First Author  Darsow T Year  2005
Journal  J Biol Chem Volume  280
Issue  18 Pages  18311-20
PubMed ID  15741168 Mgi Jnum  J:99085
Mgi Id  MGI:3581093 Doi  10.1074/jbc.M501157200
Citation  Darsow T, et al. (2005) Exocytic trafficking is required for nicotine-induced up-regulation of alpha4beta2 nicotinic acetylcholine receptors. J Biol Chem 280(18):18311-20
abstractText  The primary target for nicotine in the brain is the neuronal nicotinic acetylcholine receptor (nAChR).

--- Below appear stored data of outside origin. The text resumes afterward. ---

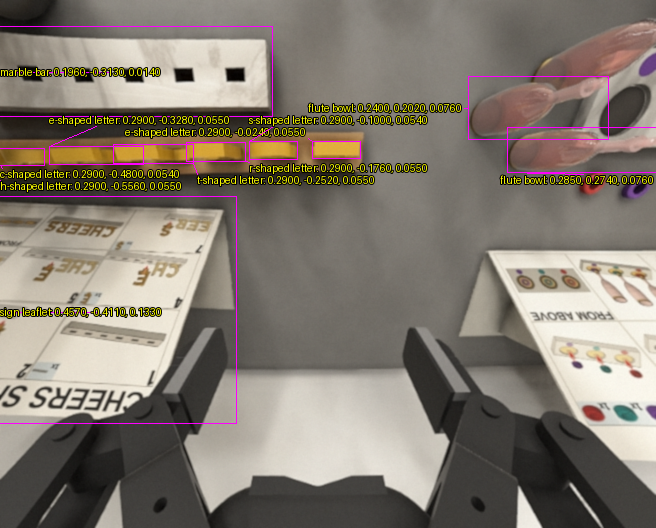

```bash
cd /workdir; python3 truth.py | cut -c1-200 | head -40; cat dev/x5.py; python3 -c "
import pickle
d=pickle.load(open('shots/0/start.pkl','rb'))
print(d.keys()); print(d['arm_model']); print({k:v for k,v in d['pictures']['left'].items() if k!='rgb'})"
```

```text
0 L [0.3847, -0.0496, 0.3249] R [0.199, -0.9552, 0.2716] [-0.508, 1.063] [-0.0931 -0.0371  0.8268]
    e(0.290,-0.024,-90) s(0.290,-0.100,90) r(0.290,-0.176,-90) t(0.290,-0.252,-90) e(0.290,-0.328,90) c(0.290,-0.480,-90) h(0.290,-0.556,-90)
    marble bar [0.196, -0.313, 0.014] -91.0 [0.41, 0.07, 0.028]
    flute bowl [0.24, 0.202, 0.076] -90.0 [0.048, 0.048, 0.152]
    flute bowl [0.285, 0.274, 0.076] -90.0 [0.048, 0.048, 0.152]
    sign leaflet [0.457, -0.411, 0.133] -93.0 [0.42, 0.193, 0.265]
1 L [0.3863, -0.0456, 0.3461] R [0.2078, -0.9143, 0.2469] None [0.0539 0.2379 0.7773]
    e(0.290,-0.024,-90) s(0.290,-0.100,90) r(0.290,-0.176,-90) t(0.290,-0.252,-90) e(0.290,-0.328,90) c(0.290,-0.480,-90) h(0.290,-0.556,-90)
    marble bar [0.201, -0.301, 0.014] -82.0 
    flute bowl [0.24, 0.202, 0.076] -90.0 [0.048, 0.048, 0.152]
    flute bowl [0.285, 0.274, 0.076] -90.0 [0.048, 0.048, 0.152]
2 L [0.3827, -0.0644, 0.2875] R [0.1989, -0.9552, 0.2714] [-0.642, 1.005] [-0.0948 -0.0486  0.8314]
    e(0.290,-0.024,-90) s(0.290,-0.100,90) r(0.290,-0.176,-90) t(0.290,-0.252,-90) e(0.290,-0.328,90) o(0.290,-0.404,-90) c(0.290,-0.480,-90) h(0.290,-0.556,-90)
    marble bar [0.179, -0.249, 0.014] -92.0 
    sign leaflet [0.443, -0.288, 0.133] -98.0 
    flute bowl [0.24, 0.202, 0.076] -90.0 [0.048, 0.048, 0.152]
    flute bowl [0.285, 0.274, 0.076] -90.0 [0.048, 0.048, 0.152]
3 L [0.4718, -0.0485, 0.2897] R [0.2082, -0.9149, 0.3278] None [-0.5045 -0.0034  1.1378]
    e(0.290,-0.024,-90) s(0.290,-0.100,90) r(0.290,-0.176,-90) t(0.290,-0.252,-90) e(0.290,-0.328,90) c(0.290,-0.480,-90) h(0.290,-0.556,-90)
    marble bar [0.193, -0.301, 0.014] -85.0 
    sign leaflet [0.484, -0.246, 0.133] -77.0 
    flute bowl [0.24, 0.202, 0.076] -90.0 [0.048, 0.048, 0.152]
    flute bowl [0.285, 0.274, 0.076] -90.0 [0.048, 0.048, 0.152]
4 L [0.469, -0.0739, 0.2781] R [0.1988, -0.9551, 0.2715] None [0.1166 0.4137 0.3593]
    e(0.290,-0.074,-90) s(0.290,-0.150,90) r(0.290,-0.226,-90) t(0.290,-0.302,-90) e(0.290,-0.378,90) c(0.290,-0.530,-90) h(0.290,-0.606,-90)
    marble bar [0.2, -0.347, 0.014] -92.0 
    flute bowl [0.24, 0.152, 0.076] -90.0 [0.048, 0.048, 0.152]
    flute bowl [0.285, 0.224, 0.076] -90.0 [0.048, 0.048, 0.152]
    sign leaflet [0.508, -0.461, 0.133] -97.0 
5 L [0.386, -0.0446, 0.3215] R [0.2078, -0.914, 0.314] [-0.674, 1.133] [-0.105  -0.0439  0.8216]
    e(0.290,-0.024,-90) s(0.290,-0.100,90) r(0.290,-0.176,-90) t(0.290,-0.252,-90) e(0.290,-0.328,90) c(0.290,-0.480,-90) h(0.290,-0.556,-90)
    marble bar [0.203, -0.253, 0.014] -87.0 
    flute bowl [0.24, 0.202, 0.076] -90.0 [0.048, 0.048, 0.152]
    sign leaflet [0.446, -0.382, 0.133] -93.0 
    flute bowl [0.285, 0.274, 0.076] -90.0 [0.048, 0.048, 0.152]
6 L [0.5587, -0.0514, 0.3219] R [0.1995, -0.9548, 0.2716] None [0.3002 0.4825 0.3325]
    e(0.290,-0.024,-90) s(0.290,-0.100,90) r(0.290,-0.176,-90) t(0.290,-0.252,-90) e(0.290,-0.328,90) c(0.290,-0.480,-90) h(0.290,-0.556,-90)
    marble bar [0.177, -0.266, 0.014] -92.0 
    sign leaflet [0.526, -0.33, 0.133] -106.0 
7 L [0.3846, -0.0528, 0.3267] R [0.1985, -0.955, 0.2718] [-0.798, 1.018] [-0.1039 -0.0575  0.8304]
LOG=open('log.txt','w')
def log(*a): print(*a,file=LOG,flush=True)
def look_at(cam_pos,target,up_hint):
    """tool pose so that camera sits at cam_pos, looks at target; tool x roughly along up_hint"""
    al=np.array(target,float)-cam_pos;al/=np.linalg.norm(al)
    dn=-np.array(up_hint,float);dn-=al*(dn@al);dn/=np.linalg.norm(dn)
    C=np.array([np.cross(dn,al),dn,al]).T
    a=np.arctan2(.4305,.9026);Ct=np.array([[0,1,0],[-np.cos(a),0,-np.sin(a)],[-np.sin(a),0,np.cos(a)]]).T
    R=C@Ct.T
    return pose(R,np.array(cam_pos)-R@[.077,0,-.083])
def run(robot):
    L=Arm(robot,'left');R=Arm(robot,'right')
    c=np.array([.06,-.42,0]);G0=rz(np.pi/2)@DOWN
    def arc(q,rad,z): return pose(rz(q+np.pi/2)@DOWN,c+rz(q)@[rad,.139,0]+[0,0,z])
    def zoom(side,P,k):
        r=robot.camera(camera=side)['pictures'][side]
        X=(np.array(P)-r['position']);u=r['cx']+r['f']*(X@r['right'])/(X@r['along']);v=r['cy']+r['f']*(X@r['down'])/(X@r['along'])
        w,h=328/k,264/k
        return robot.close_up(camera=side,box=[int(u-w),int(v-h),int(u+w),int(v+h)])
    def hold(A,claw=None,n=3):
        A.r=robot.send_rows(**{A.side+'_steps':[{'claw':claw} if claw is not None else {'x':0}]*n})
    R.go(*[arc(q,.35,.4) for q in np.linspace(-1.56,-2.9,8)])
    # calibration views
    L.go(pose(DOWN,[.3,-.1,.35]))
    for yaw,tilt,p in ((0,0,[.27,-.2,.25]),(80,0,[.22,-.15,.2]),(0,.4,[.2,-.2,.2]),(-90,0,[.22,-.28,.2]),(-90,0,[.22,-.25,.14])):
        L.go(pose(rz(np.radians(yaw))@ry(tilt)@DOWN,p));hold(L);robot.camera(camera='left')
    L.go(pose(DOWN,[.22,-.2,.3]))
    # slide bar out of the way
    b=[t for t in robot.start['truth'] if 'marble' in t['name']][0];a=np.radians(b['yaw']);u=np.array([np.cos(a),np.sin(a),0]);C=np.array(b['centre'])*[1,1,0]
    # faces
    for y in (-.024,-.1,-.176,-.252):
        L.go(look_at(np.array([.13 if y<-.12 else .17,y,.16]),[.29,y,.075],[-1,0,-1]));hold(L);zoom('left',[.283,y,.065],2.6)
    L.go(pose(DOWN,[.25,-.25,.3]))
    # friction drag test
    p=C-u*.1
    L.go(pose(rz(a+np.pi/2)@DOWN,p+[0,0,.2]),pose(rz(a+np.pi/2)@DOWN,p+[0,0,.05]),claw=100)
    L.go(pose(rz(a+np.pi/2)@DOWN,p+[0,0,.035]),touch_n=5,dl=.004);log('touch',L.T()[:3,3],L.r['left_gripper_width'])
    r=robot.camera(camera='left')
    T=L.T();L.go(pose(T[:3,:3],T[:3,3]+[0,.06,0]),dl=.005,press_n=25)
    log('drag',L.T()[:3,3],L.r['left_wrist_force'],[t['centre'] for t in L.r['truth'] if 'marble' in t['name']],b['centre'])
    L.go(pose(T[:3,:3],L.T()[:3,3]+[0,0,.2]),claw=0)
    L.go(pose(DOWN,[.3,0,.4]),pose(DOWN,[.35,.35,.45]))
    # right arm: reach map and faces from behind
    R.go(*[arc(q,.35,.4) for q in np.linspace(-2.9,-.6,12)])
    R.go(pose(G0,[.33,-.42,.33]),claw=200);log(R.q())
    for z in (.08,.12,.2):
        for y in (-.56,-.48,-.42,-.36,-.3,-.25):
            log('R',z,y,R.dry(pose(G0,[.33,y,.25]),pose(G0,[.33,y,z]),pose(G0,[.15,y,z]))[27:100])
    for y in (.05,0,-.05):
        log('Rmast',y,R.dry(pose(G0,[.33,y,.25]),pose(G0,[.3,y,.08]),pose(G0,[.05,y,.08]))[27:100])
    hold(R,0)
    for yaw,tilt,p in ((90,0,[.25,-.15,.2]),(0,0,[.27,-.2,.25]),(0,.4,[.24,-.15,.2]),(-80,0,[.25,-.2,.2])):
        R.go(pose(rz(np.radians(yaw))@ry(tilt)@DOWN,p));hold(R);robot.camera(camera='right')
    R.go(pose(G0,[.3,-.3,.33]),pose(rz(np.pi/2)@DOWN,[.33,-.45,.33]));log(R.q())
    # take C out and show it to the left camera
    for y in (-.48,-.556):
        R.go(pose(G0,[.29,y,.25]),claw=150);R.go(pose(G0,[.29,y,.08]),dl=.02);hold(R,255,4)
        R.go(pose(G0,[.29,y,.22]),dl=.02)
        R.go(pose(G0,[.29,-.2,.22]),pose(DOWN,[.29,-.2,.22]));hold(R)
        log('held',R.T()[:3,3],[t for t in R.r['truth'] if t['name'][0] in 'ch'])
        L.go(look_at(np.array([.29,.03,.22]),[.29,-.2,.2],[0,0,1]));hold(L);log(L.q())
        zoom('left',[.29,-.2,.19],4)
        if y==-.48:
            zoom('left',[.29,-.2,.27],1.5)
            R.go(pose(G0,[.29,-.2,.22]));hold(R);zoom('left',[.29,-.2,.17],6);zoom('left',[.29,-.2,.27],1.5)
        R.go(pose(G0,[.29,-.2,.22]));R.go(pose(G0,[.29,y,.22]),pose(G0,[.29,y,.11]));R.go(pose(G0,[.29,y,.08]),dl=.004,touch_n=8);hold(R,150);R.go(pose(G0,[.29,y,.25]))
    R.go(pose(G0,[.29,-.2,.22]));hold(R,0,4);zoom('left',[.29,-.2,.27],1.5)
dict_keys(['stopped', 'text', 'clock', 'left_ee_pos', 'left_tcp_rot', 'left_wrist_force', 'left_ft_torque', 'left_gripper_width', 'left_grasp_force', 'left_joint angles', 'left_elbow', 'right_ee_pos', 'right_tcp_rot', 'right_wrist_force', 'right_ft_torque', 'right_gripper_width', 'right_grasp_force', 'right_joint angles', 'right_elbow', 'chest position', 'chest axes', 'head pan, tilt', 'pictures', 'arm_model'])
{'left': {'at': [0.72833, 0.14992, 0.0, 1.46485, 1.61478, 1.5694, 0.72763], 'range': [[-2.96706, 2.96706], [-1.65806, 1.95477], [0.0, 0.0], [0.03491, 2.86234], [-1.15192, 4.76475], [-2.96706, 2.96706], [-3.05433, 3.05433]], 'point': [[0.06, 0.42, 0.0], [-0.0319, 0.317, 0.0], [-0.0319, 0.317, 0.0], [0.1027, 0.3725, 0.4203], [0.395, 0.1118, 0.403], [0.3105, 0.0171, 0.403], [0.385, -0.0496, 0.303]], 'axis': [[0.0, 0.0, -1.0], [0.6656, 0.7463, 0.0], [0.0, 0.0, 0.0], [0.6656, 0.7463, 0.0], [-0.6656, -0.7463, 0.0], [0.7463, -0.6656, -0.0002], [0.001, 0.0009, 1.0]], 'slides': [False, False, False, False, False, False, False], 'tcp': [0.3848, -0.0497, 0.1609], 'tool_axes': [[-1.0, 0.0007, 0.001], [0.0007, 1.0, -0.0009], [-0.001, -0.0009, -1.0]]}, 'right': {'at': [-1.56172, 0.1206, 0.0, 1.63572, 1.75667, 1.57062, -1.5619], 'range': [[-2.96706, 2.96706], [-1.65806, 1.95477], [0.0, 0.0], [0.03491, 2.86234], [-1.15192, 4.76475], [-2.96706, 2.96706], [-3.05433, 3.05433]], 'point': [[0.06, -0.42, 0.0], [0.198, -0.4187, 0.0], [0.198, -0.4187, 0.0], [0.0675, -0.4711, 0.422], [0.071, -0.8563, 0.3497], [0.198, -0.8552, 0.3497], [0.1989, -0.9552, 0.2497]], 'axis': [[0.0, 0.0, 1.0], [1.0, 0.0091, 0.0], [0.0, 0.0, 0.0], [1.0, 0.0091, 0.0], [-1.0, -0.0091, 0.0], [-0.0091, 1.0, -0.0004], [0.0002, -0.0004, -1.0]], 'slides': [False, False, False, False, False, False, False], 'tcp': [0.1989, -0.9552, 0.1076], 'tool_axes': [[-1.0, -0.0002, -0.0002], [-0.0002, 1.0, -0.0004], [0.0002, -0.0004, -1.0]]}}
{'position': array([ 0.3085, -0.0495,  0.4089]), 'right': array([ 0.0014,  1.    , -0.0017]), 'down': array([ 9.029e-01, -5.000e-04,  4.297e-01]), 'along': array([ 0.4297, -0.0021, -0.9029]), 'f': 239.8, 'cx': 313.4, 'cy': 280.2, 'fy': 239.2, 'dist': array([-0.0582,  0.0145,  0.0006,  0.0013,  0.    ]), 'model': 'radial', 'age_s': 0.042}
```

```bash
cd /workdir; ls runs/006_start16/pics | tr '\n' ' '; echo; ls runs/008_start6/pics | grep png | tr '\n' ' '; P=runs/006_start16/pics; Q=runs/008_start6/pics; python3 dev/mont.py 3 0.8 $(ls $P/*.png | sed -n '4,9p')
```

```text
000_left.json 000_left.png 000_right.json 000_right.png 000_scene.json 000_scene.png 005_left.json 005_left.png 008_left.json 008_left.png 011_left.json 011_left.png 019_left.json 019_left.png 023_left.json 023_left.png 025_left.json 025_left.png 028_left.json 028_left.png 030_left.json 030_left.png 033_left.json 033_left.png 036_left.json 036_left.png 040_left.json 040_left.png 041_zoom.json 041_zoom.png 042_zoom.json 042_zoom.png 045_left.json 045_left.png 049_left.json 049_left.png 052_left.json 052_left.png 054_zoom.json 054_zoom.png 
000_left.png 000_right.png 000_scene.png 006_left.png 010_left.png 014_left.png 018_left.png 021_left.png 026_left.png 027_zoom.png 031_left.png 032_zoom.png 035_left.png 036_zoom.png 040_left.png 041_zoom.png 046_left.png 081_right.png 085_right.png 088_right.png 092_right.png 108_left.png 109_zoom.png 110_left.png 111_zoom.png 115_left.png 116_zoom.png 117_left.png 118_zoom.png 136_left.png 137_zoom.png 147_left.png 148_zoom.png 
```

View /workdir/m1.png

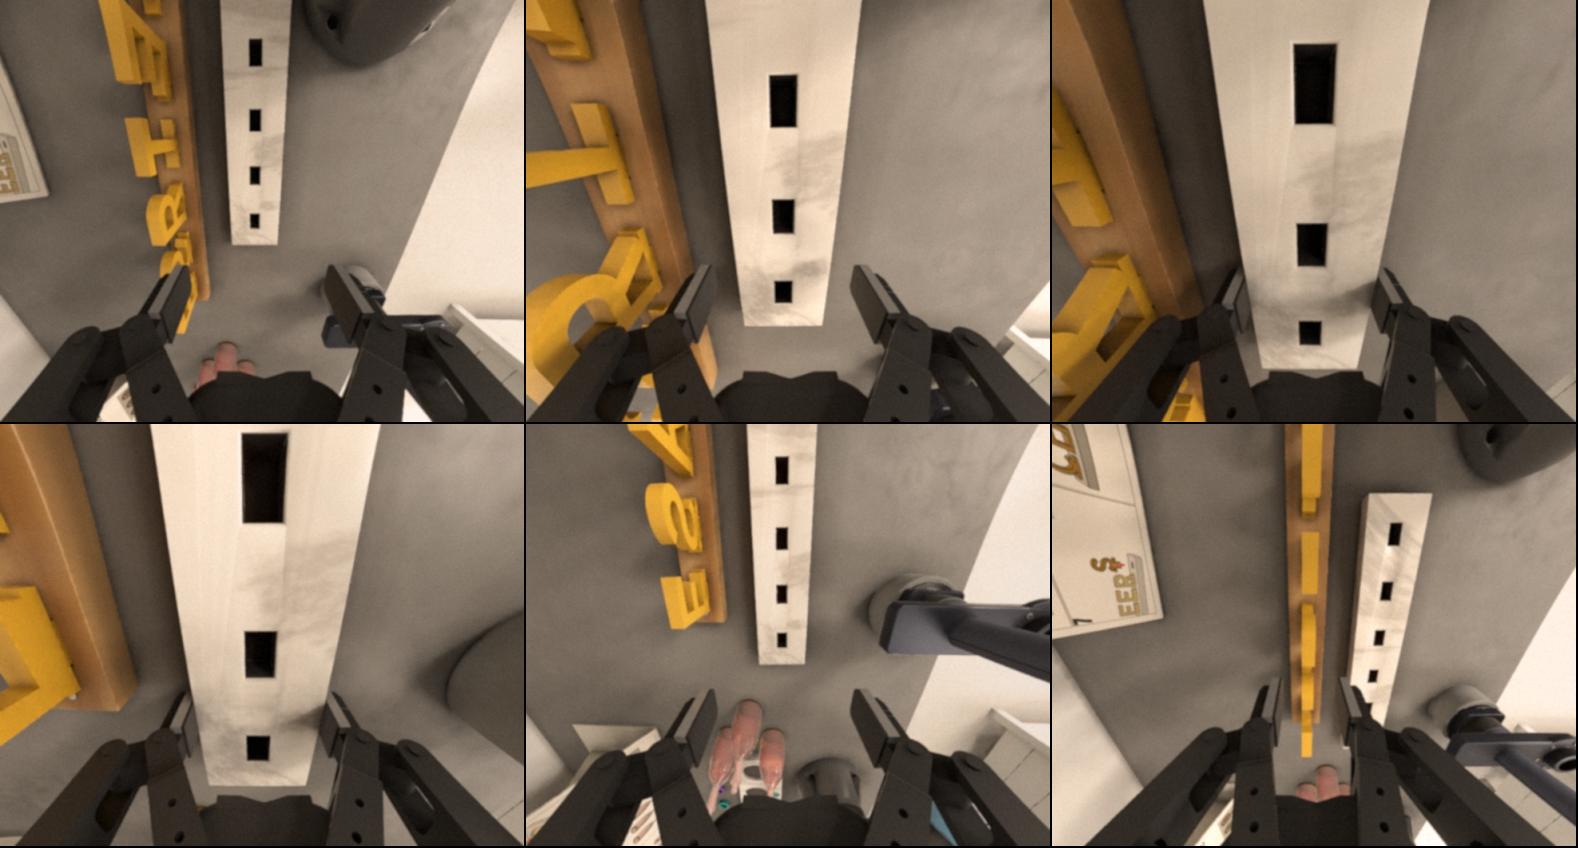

It has been well documented that nAChRs respond to chronic nicotine exposure by up-regulation of receptor numbers, which may underlie some aspects of nicotine addiction. In order to investigate the mechanism of nicotine-induced nAChR up-regulation, we have developed a cell culture system to assess membrane trafficking and nicotine-induced up-regulation of surface-expressed alpha(4)beta(2) nAChRs. Previous reports have implicated stabilization of the nAChRs at the plasma membrane as the potential mechanism of up-regulation. We have found that whereas nicotine exposure results in up-regulation of surface receptors in our system, it does not alter surface receptor internalization from the plasma membrane, postendocytic trafficking, or lysosomal degradation. Instead, we find that transport of nAChRs through the secretory pathway to the plasma membrane is required for nicotine-induced up-regulation of surface receptors. Therefore, nicotine appears to regulate surface receptor levels at a step prior to initial insertion in the plasma membrane rather than by altering their endocytic trafficking or degradation rates as had been previously suggested.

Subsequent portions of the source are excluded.